Piazza Farnese [1] (R. VII – Regola) (vi convergono: via del Mascherone, vicolo dei Venti, via del Giglio, via della Corda, via dei Baullari, vicolo del Gallo, via Monserrato, via dei Farnesi)
La piazza [2] prende il nome dal palazzo iniziato dal cardinale Alessandro Farnese (Paolo III - 1534-1550) che, si diceva a Roma, fosse stato elevato alla porpora (benché fuggito, da giovane, da Castel S. Angelo, dov’era rinchiuso per la falsificazione di un breve) per merito della sorella (Giulia Farnese - 1475-1524) “Julia color fuscus et niger oculus”, sposa di Orsino Orsini (1473-1500), ed amante di Alessandro VI (Rodrigo Borgia - 1492-1503) “Europeen Tyrio quondam sedisse iuvenco – Quis neget? Hispano Iulia vecta tauro est” (Una volta sul toro di Tyrian Europa sedeva, - Chi dubita? Un toro spagnolo porta Julia - Jacopo Sannazzaro).
Il palazzo, iniziato da Antonio da Sangallo (1485-1546) ebbe come artefici il Buonarroti (1475-1564), il Vignola (1507-1573) ed infine Giacomo della Porta (1539-1602).

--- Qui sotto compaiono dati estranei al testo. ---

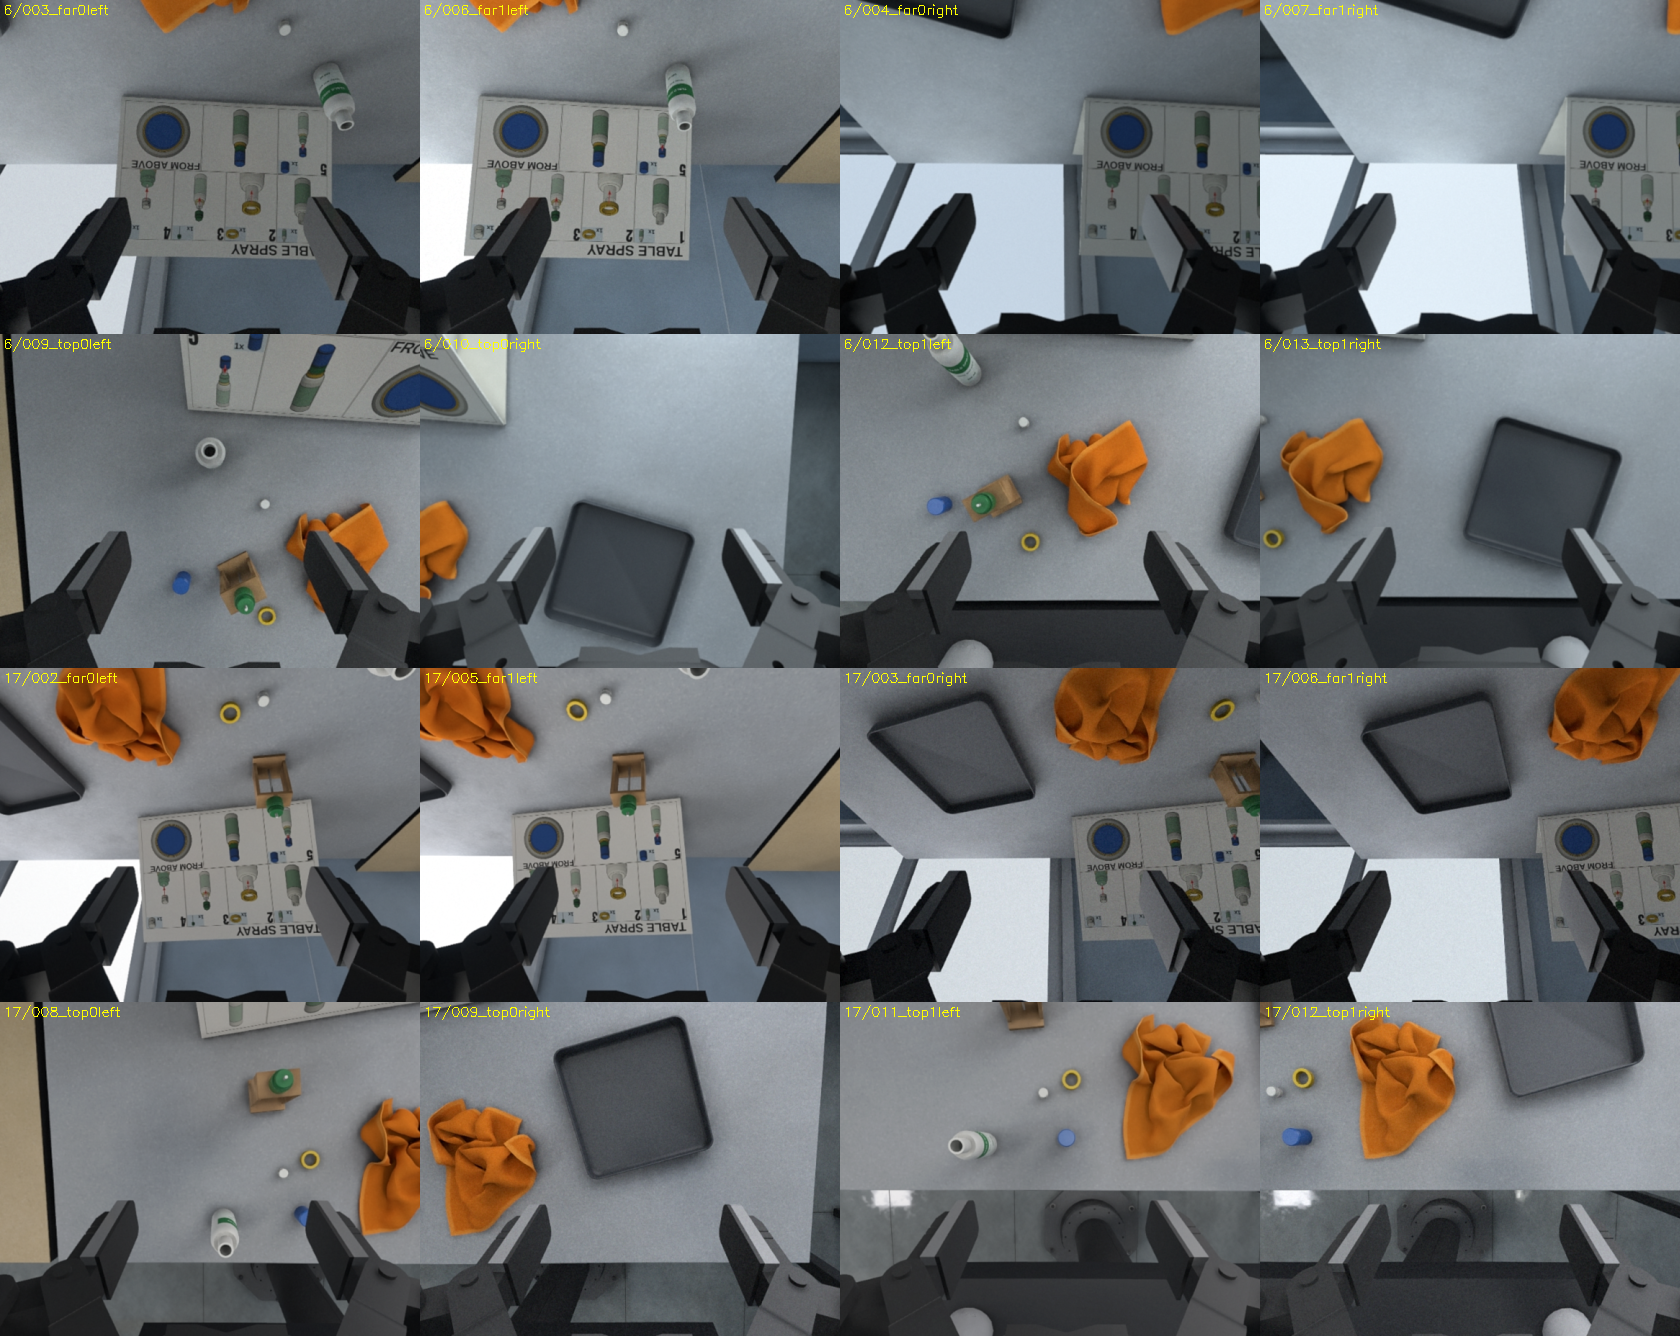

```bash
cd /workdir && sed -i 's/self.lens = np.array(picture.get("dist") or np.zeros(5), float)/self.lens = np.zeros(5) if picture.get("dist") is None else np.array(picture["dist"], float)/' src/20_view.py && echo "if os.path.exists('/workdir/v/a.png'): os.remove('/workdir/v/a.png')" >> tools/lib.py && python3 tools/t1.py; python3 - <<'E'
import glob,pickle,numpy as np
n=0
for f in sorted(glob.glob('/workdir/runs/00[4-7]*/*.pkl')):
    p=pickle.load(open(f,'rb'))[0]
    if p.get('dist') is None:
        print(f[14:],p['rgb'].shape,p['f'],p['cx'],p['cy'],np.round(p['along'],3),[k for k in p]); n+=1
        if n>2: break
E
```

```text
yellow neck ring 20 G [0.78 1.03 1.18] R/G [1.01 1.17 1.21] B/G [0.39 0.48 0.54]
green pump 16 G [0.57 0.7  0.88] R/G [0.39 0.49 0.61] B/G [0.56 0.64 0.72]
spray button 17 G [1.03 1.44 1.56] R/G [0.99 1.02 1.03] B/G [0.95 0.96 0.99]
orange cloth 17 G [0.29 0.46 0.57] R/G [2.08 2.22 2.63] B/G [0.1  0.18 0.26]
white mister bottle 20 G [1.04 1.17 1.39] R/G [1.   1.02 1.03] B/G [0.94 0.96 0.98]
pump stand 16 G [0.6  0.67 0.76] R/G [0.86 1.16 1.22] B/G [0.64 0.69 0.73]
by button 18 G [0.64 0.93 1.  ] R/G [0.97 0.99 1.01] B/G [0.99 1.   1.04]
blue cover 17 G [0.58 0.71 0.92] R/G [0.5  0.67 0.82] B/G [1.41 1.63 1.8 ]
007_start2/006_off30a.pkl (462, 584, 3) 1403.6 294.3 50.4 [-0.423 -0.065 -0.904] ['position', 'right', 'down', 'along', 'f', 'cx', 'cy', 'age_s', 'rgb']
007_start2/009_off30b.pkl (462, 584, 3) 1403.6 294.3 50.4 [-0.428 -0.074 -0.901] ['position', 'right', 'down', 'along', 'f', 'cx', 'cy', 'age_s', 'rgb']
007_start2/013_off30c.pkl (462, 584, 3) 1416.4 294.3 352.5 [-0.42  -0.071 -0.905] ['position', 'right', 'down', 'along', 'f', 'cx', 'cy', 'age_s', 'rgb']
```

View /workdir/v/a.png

La somma impiegatavi in un primo tempo fu di 73.178 scudi e alla morte del Pontefice (1550) non era ancora terminato.
Fu Giacomo della Porta che lo completò, con la facciata posteriore nel 1589, mentre nel 1550 vi erano solo 2 piani ed il prospetto appena cominciato.
Fra le opere d’arte antiche, il palazzo ebbe: il sarcofago di Cecilia Metella che il cardinale Farnese vendette a Sisto V (Felice Peretti - 1585-1590), per salvare il nipote dalla forca (nonostante il divieto portava armi) [3], il gruppo di Dirce (Toro Farnese), La Flora, l’Ercole e molte altre sculture trasportate a Napoli dai Borboni, divenuti proprietari del palazzo, per l’estinzione della linea maschile Farnesina nel 1731.
Fu così che i beni della famiglia passarono a Don Carlo, figlio di Filippo V (1700-1746) e di Elisabetta Farnese, e da lui ai Borboni di Napoli che misero il loro stemma sul portone, il 24 aprile 1735.
I Borboni vennero nel palazzo la prima volta nel 1791. Nel 1834 vi fu Ferdinando II e nel 1869 Francesco II [4] con tutta la corte. Dal 1871 vi risiedettero gli ambasciatori francesi..
Di fianco (a sinistra) la casa acquistata dai Papazzurri nel XIV sec., fu donata a S. Brigida che vi "fabbricò un spedale per la sua natione, ove volle che fossero ricevuti i pellegrini svedesi e scozzesi che vengono a visitare queste sacre chiese di Roma. Quivi hebbe la sua casa e qui per lungo tempo, con vari esempi di santità abitò e quindi morì (1373)".
Infatti, la chiesa di Santa Brigida, in piazza Farnese, fu costruita sul posto ove la Santa (1302-1373) aveva abitato e fondato un ospizio per i pellegrini.
Bonifacio IX [5] (Pietro Tomacelli - 1389-1404) la canonizzò.
La chiesa fu restaurata nel 1513, ma con l’eresia luterana rimase abbandonata. Ripresa sotto Paolo III (Alessandro Farnese - 1534-1550), fu dal successore Giulio III (Giovanni Maria Ciocchi del Monte - 1550-1555) destinata alle Convertite, che vi restarono fin verso il 1570. Clemente XI (Giovanni Francesco Albani - 1700-1721) la riedificò spostando la facciata sulla piazza Farnese alla sinistra del palazzo.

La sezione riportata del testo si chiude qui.